Chairman insists there is 'definitely a future for quantitative hedge funds' despite failure
Informed Portfolio Management, a Swedish hedge fund that had relied on statistical models to devise its strategies, is set to shut its doors and return investor capital after losing roughly $4 billion during the pandemic.
IPM, whose main owner is Stockholm-based investment firm Catella AB, had assets under management of close to $5 billion in late 2019, before the pandemic hit. A year later, that amount had more than halved to $2 billion, with the investor exodus since then depleting assets to about $750 million.
“The recent investment market for systematic macro-funds has unfortunately been very challenging and IPM has had weak returns and large capital outflows,” Catella said in a statement on Thursday. “IPM will ensure that all investors are treated fairly.
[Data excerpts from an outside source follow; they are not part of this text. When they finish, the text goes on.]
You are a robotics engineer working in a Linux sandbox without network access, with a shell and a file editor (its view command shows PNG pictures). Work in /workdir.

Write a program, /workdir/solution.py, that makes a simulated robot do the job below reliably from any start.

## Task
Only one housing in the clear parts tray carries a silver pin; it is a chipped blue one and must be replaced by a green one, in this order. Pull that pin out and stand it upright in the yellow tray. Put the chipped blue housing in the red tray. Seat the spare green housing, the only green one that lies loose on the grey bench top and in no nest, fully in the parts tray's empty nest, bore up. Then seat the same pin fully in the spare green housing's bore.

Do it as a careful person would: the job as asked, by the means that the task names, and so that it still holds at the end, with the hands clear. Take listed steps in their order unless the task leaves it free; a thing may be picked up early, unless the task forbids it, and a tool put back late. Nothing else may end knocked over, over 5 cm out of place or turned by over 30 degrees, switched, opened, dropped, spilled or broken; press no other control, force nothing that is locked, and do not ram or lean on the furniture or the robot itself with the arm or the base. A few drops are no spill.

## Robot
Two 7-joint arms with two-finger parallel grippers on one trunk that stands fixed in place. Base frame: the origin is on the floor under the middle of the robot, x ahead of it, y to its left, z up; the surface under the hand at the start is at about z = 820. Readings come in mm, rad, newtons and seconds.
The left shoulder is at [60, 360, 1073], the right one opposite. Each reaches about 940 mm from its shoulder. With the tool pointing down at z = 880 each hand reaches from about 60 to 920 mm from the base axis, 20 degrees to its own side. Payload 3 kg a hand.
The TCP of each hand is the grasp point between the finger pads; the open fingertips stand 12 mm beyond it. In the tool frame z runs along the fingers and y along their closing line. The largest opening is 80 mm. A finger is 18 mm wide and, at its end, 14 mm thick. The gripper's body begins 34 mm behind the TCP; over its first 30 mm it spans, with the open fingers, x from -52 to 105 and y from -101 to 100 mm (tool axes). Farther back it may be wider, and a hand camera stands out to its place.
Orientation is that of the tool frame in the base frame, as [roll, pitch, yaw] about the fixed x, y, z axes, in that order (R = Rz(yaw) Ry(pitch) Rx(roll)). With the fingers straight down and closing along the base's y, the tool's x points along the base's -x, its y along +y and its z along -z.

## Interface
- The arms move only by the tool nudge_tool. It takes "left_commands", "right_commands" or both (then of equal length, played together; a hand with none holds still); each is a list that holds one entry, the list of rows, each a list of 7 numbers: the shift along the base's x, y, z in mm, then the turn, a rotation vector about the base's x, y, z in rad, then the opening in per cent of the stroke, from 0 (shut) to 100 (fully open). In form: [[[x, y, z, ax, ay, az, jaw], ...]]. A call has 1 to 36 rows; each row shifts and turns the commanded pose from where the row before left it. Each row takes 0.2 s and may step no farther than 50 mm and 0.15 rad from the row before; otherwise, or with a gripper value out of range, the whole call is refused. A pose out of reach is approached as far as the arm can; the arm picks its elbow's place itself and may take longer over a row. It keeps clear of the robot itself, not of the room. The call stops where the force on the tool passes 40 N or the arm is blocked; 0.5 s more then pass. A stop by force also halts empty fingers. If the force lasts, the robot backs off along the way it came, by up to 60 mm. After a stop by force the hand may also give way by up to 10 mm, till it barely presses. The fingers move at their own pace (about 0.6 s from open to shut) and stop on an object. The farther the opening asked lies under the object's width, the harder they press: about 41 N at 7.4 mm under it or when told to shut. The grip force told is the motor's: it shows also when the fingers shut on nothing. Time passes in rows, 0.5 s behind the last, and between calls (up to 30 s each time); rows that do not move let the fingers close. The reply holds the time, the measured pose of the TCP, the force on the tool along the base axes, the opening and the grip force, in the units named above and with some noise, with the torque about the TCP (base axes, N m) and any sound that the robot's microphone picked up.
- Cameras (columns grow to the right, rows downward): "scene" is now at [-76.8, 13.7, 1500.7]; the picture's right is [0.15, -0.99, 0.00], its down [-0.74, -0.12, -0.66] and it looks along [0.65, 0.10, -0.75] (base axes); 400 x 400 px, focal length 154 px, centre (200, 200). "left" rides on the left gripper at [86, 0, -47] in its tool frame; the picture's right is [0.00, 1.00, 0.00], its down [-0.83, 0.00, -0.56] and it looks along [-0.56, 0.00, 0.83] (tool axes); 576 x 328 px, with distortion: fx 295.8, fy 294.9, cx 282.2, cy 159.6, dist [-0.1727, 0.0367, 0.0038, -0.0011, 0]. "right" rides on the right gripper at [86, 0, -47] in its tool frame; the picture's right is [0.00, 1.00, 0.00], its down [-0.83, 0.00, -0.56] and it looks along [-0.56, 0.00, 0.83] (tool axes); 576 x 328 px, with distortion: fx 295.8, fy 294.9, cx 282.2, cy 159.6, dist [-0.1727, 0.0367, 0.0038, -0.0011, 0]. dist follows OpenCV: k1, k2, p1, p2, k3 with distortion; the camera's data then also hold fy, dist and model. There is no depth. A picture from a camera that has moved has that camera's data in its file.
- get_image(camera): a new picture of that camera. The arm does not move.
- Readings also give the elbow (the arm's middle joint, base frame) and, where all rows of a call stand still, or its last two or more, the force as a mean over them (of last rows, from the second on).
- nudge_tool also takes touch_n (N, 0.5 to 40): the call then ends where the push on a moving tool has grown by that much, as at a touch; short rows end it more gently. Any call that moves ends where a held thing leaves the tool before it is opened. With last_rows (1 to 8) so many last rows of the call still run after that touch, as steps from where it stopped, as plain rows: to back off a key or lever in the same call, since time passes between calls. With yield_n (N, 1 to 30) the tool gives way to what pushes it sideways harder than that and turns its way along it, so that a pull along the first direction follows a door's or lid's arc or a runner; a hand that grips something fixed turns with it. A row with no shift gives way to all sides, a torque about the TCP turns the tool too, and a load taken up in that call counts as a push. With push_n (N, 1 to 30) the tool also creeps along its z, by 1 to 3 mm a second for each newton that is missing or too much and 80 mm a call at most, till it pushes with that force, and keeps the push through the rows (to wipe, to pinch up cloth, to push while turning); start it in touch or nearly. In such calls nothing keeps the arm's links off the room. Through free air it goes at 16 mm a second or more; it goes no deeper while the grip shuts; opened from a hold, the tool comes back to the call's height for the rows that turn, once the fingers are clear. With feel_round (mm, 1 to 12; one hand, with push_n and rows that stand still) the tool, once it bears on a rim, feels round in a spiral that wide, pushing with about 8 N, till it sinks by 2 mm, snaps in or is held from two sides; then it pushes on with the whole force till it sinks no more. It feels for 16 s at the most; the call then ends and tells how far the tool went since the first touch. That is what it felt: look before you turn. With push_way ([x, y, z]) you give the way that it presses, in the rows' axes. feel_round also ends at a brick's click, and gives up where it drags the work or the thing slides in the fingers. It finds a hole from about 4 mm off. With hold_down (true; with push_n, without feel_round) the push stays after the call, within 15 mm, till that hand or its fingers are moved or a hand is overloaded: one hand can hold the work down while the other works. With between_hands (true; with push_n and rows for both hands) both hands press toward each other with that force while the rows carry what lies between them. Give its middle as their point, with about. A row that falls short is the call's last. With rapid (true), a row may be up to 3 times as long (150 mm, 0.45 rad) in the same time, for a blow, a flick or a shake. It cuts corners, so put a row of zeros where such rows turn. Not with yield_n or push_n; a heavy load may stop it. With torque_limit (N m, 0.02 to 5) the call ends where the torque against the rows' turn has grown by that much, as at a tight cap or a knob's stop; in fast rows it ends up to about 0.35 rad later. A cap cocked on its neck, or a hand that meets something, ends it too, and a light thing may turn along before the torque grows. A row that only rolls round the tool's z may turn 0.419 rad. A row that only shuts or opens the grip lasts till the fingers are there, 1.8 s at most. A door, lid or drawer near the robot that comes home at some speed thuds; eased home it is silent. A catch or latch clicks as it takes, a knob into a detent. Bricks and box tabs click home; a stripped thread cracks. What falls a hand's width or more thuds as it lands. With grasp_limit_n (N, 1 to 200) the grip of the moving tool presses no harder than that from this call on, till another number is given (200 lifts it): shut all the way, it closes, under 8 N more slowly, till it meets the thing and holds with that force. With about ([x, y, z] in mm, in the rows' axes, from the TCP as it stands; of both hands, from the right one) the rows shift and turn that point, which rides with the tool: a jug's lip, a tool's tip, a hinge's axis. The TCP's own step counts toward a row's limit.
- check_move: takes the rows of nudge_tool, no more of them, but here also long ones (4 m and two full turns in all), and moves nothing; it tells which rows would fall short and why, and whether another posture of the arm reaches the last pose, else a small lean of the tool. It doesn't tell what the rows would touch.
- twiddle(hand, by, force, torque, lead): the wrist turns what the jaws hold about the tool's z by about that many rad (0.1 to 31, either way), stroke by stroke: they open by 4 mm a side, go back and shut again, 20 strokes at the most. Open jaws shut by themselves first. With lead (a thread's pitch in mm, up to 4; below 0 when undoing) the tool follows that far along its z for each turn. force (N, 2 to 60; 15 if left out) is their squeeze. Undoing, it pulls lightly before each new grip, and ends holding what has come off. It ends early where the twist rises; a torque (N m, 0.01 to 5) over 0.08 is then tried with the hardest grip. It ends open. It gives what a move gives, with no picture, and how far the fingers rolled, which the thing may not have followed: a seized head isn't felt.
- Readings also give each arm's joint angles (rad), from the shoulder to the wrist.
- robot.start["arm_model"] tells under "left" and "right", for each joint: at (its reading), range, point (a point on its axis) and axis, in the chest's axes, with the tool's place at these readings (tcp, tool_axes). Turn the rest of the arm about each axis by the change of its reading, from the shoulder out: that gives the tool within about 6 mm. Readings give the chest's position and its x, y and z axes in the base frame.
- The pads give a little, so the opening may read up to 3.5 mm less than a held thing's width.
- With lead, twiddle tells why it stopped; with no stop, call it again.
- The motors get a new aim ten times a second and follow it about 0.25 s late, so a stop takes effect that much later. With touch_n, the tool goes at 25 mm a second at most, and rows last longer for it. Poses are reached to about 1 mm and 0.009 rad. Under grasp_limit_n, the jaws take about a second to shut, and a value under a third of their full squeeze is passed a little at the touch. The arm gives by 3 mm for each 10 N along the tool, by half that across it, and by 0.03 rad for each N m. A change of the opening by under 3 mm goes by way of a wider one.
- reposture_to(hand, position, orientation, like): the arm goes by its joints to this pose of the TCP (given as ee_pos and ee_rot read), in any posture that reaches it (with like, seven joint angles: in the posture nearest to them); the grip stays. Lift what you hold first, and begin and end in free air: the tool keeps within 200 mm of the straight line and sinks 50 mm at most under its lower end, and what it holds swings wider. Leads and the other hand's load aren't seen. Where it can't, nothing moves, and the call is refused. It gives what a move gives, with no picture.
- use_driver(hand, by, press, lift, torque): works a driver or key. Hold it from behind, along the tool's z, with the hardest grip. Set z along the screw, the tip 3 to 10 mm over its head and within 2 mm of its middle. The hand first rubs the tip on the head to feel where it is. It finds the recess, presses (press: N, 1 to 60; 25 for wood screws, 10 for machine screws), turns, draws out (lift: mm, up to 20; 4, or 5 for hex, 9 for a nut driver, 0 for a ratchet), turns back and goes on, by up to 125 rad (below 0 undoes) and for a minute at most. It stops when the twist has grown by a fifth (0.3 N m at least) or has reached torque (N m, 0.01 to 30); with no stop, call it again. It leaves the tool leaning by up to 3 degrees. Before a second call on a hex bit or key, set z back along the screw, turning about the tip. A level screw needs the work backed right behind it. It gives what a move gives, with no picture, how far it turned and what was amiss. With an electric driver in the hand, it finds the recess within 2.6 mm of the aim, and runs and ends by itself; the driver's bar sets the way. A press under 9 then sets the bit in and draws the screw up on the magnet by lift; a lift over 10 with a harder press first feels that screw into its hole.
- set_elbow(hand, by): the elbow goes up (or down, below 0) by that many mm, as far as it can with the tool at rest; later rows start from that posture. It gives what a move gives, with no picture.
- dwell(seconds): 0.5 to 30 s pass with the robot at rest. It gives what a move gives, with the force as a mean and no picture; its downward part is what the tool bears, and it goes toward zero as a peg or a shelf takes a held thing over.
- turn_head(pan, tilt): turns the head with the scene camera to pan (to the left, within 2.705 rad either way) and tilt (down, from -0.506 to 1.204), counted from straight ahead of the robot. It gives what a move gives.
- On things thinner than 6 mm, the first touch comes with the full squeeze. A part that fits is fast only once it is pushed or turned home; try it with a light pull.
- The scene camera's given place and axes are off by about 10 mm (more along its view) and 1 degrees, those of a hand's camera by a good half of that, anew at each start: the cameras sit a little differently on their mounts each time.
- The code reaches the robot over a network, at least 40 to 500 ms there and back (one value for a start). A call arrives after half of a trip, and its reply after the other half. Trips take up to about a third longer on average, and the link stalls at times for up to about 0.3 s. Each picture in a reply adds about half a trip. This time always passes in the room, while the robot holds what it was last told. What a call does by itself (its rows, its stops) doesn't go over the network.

This includes that all investors will be able to redeem their capital in the coming months according to each fund’s specific liquidity rules.”
IPM had used quantitative strategies, which rely on mathematical models instead of on-the-ground analysis of portfolio assets. But the historical statistical models the fund built proved unequal to the task of predicting how markets would move during the volatility brought on by the coronavirus pandemic.
“We believe that there is definitely a future for quantitative hedge funds,” IPM’s chairman of the board, Lars Ericsson, said in an interview. “But for our part, we could not, from a business perspective, pursue it further on the asset base we had.”
IPM joins a growing list of hedge funds shutting down in recent years as investors rethink their allocations to the industry. More hedge funds have closed than started in the last six years, with 770 of them shuttering in 2020, according to data compiled by Hedge Fund Research Inc.
Last year was particularly tough for computer-driven quant funds. Algorithms largely failed to decipher the impact of a rapidly moving virus and the response from central banks to contain economic damage. The market selloff in March last year and subsequent recovery humbled some of the most sophisticated of quants - most notably behemoths such as Renaissance Technologies, Winton and Two Sigma.
IPM was founded over two decades ago. Catella had hoped to find a buyer for the troubled fund, and it recently even announced several new hires amid a plan to branch out into new strategies.
“Despite many promising dialogues during the spring, we have not been able to find a suitable buyer for IPM,” Catella said.